For professional dancer and teacher Isis Avalos, dance is more than physical movement—it’s a sacred expression of her spirituality, a way to connect with something beyond herself.
“That's what I feel I'm connected the most [with] in my spirit and in my being,” she said. In times of grief, change and loneliness, movement has been her lifeline—a way to return to herself and find healing.
She remembers being the girl who organized the first dance team in her middle school in South Texas, choreographing routines from her favorite songs playing on MTV. “I would always imagine myself, like one day I'm gonna live in a big city, one day I'm gonna dance,” said Avalos.
But dance quickly became more than a creative outlet. It became her refuge.
In high school, she struggled with body image and an eating disorder. The mirror became a place of pain. Movement, on the other hand, felt like freedom. “I couldn’t escape the mirror,” she said. “But I could escape when I was dancing. I felt like I wasn't lacking anything. I was enough.
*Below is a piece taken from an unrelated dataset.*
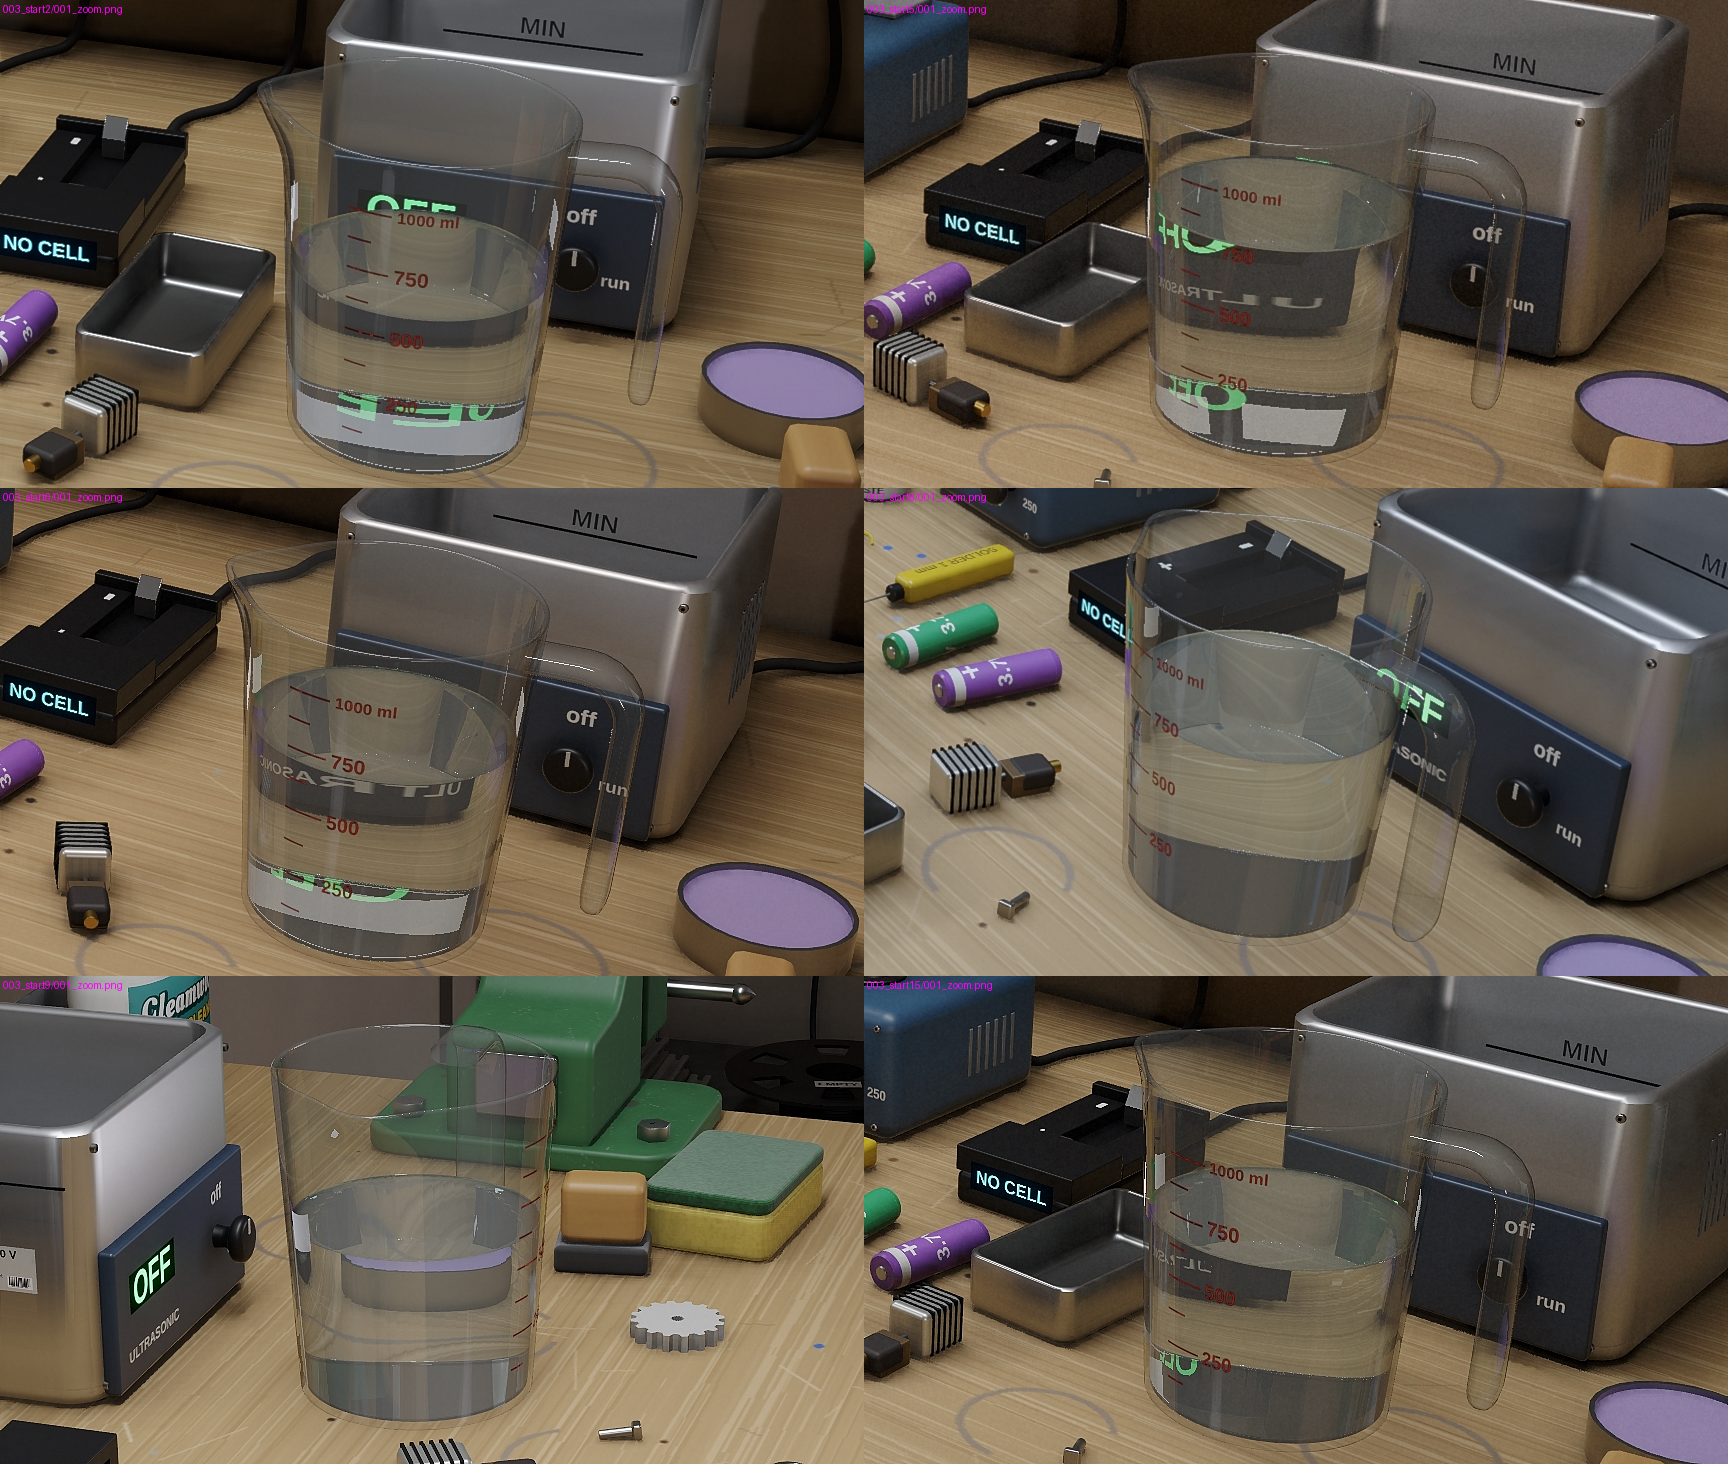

When I was moving and dancing in my body, there were moments where I would dance and then feel like so powerful […] I was like a superhero when I was fully in my body.”
After graduating with a degree in dance from the University of North Texas, Avalos moved to Los Angeles to pursue her lifelong dream. Within a year and a half, she joined a prestigious dance company and went on tour. New York City was her first stop, and she was thrilled to be living her dream.
But the dream came with a cost. As the years passed, the joy that once animated her began to dim. The pressure to create, perform and survive as a working dancer in an underfunded field began to wear her down.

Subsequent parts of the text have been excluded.